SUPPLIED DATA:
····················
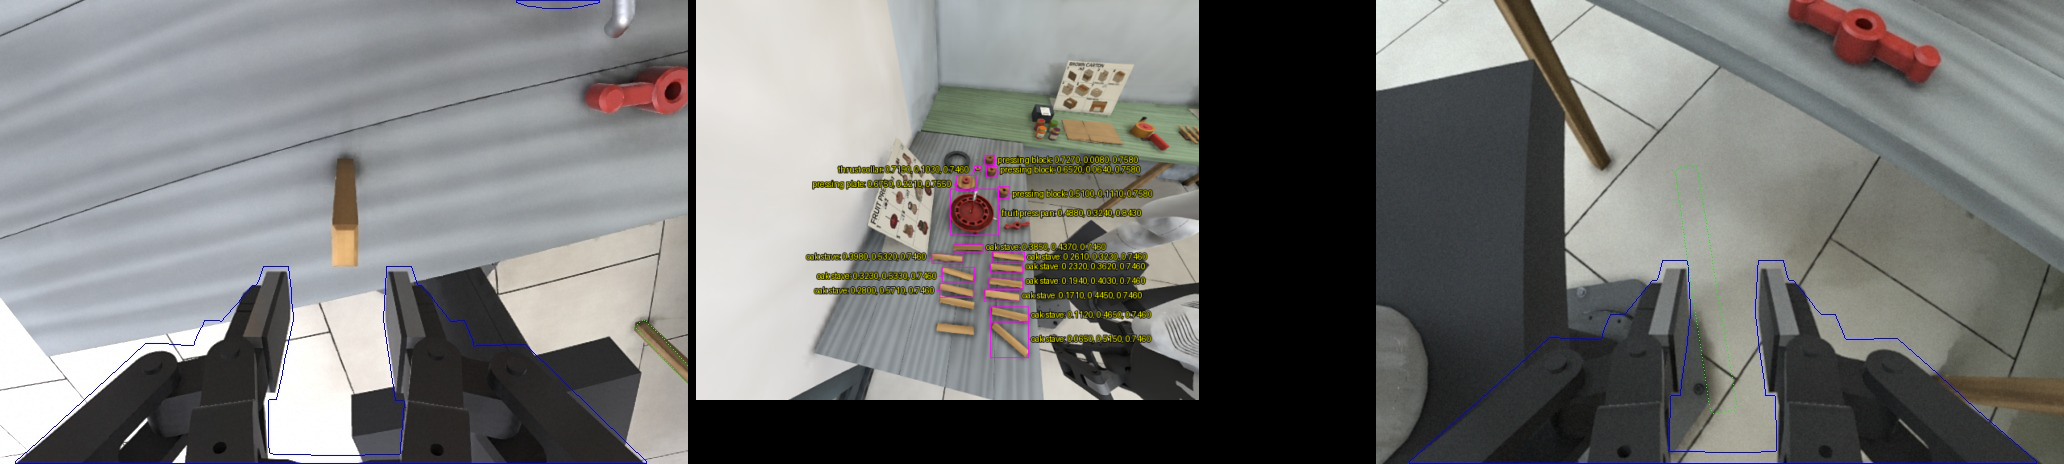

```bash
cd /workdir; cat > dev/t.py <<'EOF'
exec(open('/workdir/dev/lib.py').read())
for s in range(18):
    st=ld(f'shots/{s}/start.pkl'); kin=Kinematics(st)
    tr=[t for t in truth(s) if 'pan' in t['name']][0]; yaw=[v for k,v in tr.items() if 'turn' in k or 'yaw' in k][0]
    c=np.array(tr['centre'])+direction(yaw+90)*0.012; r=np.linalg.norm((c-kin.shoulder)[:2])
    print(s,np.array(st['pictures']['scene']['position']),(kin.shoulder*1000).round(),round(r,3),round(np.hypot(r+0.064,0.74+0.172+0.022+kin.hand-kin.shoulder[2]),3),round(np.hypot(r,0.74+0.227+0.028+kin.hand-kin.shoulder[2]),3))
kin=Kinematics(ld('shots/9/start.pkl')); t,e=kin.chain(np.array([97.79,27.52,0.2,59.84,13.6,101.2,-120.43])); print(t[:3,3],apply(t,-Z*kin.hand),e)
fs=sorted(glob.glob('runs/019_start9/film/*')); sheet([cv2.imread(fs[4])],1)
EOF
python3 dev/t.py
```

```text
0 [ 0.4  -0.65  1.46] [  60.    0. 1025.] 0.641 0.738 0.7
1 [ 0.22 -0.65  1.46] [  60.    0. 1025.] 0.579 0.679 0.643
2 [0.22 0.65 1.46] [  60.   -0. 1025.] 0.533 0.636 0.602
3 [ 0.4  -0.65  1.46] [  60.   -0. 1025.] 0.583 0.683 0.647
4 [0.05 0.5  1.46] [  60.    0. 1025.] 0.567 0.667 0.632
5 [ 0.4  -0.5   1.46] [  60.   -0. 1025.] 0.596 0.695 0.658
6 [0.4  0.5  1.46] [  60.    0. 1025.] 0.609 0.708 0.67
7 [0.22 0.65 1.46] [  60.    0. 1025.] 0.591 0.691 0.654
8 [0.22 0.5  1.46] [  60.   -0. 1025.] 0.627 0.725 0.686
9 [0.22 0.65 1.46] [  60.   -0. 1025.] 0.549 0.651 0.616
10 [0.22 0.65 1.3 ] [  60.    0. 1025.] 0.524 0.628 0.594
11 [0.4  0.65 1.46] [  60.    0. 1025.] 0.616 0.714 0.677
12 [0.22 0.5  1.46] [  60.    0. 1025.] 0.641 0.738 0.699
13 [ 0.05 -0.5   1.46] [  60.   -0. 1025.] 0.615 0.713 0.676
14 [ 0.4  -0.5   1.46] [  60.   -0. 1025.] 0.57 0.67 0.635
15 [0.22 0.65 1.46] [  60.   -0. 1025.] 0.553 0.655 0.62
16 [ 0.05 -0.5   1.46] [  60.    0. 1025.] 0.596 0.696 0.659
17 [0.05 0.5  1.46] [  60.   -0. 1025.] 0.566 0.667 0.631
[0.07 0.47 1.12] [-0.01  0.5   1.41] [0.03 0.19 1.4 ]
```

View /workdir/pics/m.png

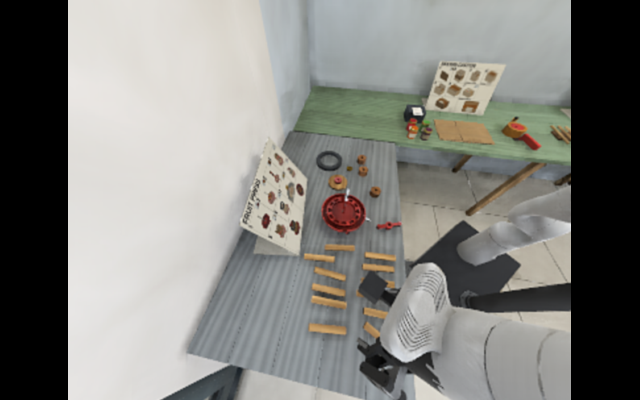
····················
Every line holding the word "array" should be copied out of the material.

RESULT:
    c=np.array(tr['centre'])+direction(yaw+90)*0.012; r=np.linalg.norm((c-kin.shoulder)[:2])
    print(s,np.array(st['pictures']['scene']['position']),(kin.shoulder*1000).round(),round(r,3),round(np.hypot(r+0.064,0.74+0.172+0.022+kin.hand-kin.shoulder[2]),3),round(np.hypot(r,0.74+0.227+0.028+kin.hand-kin.shoulder[2]),3))
kin=Kinematics(ld('shots/9/start.pkl')); t,e=kin.chain(np.array([97.79,27.52,0.2,59.84,13.6,101.2,-120.43])); print(t[:3,3],apply(t,-Z*kin.hand),e)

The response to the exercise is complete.